Impact of scrapping the Union Learning Fund
TUC general secretary Frances O’Grady said that union learning was a “rare success story” in adult skills.
“The Union Learning Fund has helped millions of learners gain qualifications in English, maths and ICT over the last 20 years, especially those with few or no prior qualifications,” s she said.
“If ministers want their new skills policy to work, then they need to think about how to engage and support reluctant learners. That’s what union learning excels at - getting working people who missed out at school back into learning. Without this crucial help, the new entitlement is just a paper promise.
“Union learning makes a massive contribution to the UK’s adult skills. The proposal to end it in spring 2021 is both puzzling and counterproductive.
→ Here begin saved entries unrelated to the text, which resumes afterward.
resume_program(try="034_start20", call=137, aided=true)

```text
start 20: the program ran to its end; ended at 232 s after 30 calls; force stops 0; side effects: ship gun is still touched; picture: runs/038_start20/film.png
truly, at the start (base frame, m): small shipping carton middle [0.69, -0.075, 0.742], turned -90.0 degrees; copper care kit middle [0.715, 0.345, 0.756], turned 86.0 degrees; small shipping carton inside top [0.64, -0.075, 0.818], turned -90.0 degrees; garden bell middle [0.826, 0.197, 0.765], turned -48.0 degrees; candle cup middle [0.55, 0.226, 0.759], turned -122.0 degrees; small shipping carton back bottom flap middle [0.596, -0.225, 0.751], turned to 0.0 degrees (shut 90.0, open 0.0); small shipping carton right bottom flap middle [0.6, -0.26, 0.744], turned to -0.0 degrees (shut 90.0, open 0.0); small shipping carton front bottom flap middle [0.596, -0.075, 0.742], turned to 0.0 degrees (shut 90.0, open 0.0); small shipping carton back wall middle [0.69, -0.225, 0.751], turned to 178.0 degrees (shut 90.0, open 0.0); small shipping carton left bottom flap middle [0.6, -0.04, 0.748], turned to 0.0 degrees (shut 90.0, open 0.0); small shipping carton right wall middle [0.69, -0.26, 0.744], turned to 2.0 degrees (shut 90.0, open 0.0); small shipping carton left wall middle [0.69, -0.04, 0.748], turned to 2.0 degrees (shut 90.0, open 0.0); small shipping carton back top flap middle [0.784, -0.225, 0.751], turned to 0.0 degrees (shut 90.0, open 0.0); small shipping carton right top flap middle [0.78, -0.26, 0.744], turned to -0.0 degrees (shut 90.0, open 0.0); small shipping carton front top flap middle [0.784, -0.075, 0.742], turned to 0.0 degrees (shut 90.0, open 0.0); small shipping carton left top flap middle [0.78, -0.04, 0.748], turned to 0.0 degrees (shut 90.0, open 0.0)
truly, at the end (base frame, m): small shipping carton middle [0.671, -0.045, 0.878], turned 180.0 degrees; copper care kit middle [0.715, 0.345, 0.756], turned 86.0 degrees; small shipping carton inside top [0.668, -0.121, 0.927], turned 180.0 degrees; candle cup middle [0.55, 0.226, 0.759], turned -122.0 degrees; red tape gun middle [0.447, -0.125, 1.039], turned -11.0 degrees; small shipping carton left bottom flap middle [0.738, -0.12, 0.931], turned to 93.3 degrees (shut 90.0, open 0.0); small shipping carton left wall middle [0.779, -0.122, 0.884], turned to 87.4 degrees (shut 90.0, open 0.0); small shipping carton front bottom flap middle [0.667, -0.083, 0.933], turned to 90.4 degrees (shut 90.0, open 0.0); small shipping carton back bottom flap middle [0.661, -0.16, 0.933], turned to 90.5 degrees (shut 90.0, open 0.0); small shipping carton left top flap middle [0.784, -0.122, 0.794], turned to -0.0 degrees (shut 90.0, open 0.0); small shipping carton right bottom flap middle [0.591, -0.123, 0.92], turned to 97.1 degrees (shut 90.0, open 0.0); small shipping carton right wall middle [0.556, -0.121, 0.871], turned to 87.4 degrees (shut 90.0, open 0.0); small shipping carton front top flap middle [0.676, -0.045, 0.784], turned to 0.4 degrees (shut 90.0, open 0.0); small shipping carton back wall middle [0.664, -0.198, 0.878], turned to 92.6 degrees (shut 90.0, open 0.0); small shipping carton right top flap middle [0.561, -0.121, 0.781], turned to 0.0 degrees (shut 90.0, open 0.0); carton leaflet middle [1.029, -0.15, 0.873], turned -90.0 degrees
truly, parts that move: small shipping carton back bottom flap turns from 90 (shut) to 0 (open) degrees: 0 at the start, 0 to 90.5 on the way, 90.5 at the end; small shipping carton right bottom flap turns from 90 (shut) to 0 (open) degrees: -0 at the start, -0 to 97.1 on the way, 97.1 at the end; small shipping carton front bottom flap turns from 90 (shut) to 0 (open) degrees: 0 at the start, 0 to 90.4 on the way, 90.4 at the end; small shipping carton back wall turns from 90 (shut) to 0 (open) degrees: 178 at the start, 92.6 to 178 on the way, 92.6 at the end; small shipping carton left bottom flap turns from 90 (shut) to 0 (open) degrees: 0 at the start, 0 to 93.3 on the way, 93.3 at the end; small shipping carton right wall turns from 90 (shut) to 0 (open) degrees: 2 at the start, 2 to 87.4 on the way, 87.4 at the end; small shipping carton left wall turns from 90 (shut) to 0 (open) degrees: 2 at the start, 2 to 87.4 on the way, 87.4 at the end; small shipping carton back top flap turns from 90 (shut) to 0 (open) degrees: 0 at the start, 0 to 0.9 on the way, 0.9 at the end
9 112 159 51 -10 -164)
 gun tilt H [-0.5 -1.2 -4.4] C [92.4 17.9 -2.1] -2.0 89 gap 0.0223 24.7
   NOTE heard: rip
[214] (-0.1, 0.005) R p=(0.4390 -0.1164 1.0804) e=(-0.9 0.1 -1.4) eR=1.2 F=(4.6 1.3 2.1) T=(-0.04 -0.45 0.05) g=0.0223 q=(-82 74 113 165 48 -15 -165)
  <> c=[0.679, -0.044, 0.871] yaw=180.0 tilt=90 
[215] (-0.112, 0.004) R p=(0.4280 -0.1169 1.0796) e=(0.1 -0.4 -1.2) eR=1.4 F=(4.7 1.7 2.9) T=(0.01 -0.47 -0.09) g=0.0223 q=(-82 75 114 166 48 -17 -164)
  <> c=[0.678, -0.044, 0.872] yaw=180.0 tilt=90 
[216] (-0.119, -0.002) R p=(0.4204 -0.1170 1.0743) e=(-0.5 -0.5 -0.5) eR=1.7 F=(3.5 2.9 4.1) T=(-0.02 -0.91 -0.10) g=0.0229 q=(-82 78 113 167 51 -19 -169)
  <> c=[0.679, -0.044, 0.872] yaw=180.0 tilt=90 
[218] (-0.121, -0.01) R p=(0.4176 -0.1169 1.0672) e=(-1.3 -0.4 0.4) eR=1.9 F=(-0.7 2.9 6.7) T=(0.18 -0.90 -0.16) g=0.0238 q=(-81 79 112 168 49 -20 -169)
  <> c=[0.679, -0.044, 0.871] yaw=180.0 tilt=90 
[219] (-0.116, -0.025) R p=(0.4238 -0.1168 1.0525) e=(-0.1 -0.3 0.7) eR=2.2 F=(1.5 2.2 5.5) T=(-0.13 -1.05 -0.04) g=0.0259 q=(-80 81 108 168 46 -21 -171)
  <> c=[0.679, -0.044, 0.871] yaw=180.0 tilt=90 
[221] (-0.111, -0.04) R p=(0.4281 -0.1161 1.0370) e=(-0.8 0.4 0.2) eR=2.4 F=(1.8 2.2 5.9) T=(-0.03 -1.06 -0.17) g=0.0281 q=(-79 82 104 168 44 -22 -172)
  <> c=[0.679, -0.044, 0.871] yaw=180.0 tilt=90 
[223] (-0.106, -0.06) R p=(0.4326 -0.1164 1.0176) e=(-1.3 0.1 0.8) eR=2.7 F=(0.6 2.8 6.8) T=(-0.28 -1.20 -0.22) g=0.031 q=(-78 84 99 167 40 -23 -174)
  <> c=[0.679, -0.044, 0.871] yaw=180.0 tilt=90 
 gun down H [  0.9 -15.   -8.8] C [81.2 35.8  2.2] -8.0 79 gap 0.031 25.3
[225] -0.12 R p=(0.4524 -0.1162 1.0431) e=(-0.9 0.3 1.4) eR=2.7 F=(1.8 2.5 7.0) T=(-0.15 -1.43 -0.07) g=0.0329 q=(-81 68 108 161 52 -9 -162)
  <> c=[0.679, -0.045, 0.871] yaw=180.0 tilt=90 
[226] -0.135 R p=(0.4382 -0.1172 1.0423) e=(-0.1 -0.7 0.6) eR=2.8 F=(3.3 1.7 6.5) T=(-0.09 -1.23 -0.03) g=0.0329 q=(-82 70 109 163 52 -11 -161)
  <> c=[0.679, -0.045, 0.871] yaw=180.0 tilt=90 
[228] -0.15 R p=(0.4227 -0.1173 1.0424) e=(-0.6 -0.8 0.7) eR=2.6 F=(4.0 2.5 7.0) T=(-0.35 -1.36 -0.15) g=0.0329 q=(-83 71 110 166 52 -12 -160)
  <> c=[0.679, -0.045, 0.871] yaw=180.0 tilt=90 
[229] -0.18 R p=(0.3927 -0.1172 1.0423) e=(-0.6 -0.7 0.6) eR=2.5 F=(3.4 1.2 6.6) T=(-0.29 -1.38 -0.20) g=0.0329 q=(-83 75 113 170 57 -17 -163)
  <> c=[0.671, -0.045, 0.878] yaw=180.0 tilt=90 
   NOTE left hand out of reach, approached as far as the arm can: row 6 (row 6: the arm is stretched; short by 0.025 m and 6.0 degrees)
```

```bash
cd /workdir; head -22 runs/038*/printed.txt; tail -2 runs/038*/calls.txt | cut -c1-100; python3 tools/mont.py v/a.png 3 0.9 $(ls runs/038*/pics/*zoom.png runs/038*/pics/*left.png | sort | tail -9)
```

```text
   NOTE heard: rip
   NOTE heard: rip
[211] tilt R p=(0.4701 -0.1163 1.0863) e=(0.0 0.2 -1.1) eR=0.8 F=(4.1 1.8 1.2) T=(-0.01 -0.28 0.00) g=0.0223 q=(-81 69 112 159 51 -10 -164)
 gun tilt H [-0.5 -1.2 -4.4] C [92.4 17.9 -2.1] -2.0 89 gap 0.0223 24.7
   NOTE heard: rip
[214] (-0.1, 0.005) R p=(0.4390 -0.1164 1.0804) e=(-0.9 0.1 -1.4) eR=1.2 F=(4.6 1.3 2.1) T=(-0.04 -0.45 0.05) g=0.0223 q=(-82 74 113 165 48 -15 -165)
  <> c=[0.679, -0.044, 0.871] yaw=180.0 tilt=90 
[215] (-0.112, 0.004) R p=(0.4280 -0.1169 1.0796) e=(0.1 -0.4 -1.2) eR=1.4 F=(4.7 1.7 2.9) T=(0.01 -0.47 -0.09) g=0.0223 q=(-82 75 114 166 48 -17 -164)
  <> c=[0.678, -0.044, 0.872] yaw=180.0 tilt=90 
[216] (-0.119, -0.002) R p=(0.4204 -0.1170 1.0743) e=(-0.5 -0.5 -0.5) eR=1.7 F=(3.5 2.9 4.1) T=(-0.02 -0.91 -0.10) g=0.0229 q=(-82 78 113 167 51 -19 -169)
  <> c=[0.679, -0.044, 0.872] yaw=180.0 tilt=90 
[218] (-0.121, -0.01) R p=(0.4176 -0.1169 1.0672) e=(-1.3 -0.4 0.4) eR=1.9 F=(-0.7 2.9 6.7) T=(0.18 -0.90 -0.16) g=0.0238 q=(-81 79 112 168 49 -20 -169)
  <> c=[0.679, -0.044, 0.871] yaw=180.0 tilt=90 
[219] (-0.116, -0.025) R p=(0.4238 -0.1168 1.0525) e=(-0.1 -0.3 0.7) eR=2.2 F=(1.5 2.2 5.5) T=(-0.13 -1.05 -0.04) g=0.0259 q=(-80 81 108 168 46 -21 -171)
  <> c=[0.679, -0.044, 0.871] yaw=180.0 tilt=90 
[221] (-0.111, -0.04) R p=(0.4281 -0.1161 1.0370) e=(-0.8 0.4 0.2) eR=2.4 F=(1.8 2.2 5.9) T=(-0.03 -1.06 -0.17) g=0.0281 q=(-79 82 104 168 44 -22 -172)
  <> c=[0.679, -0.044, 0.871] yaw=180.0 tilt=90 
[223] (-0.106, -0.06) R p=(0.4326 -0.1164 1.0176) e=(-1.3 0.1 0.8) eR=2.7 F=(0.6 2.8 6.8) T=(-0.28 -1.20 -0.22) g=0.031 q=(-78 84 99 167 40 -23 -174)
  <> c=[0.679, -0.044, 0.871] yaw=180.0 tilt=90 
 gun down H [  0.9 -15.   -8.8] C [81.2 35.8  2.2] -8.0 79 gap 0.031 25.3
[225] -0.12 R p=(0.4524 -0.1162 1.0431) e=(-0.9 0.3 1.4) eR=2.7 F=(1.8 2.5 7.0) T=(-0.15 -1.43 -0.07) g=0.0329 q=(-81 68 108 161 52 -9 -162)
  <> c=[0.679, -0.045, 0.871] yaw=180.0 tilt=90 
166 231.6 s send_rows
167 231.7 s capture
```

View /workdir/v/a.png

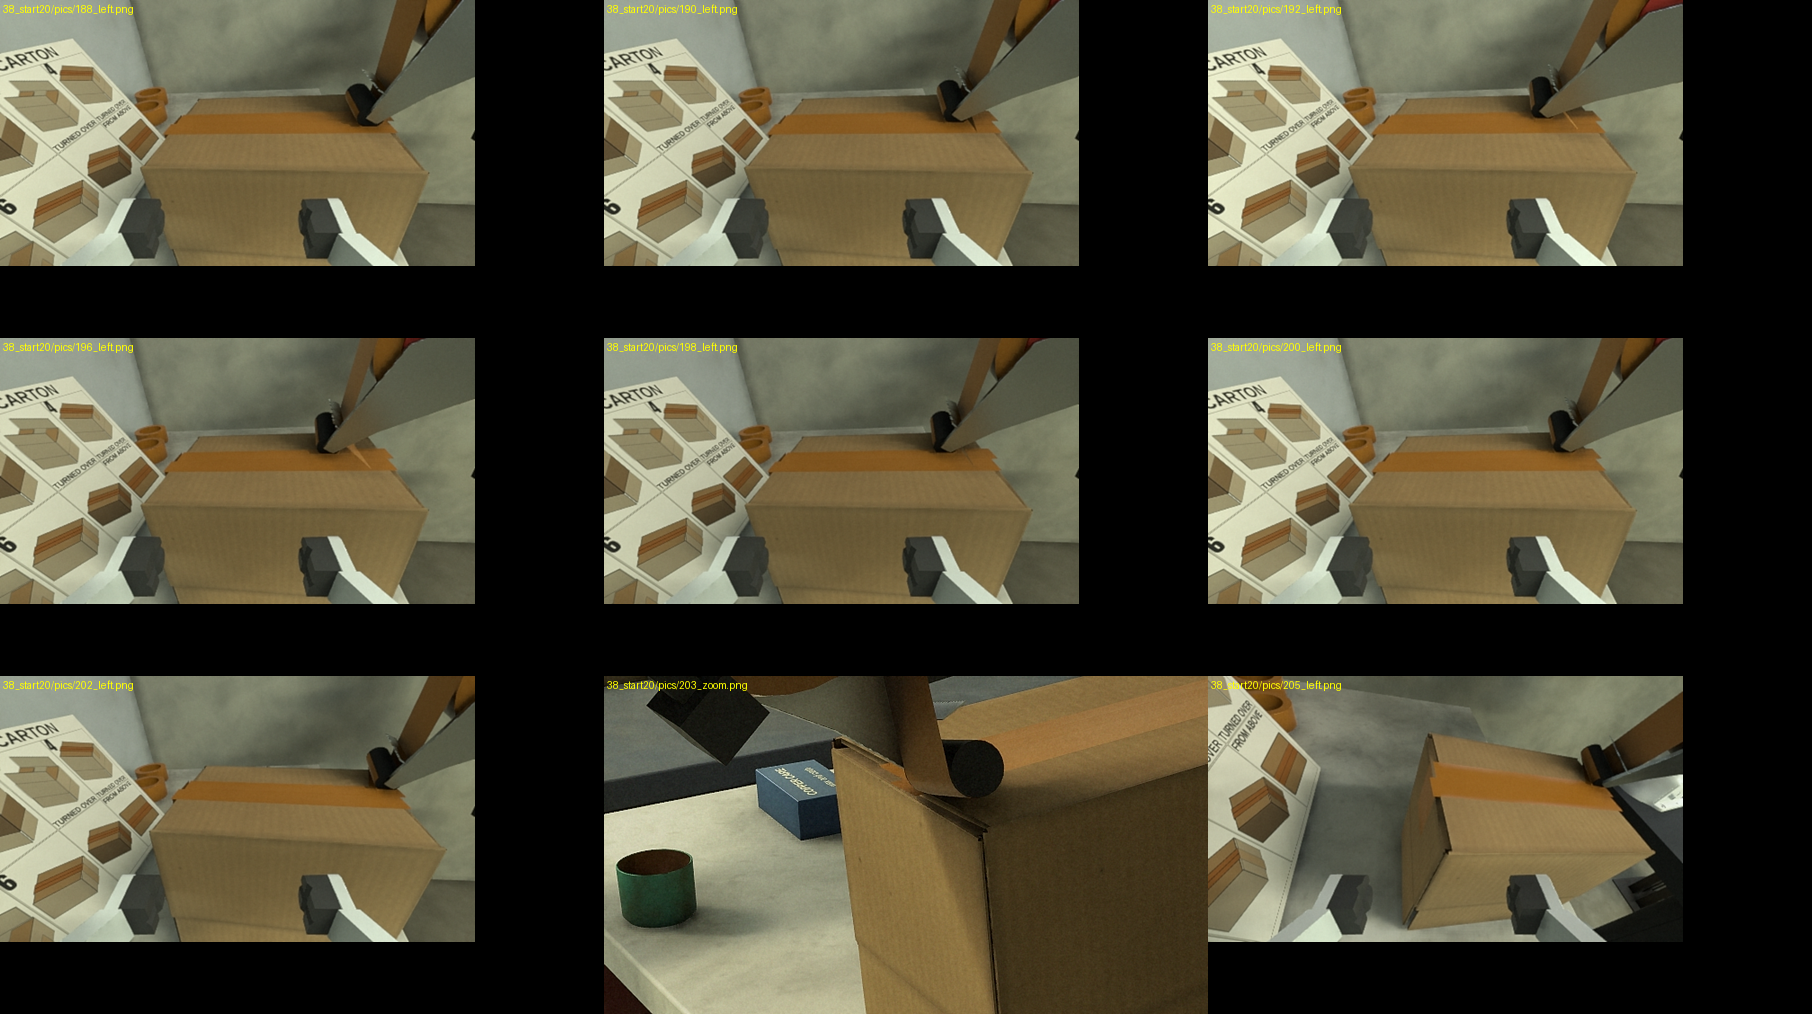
If we want to boost productivity and help the economy recover faster, then the prime minister must reject the proposal to scrap the Union Learning Fund.”
Supporting less confident learners
An independent review of the Union Learning Fund found that unions excel at supporting less confident learners, and at persuading those with few or no qualifications to take up the training opportunities open to them.
In the review, seven in 10 learners said they would not have taken part in learning or training without union support, which rises to around eight in 10 of those with no prior qualifications.
The TUC said that even where courses are free of charge, the number of adult learners is falling, and highlighted that the number of adults achieving first level 2 qualifications in English and maths has fallen by 30 per cent since 2010, despite these courses being free.
However, in the past year, the Union Learning Fund has helped 37,700 learners to take up level 2 training courses in English and maths - a 48 per cent increase on the target of 25,600 set by TUC’s education department.
When speaking in a Westminster Hall Debate on further education funding earlier this month, Labour MP and shadow apprenticeships and lifelong learning minister Toby Perkins said that the scrapping of the Union Learning Fund was a vindictive decision by the government, and was based on “the secretary of state’s antipathy towards the trade union sector.”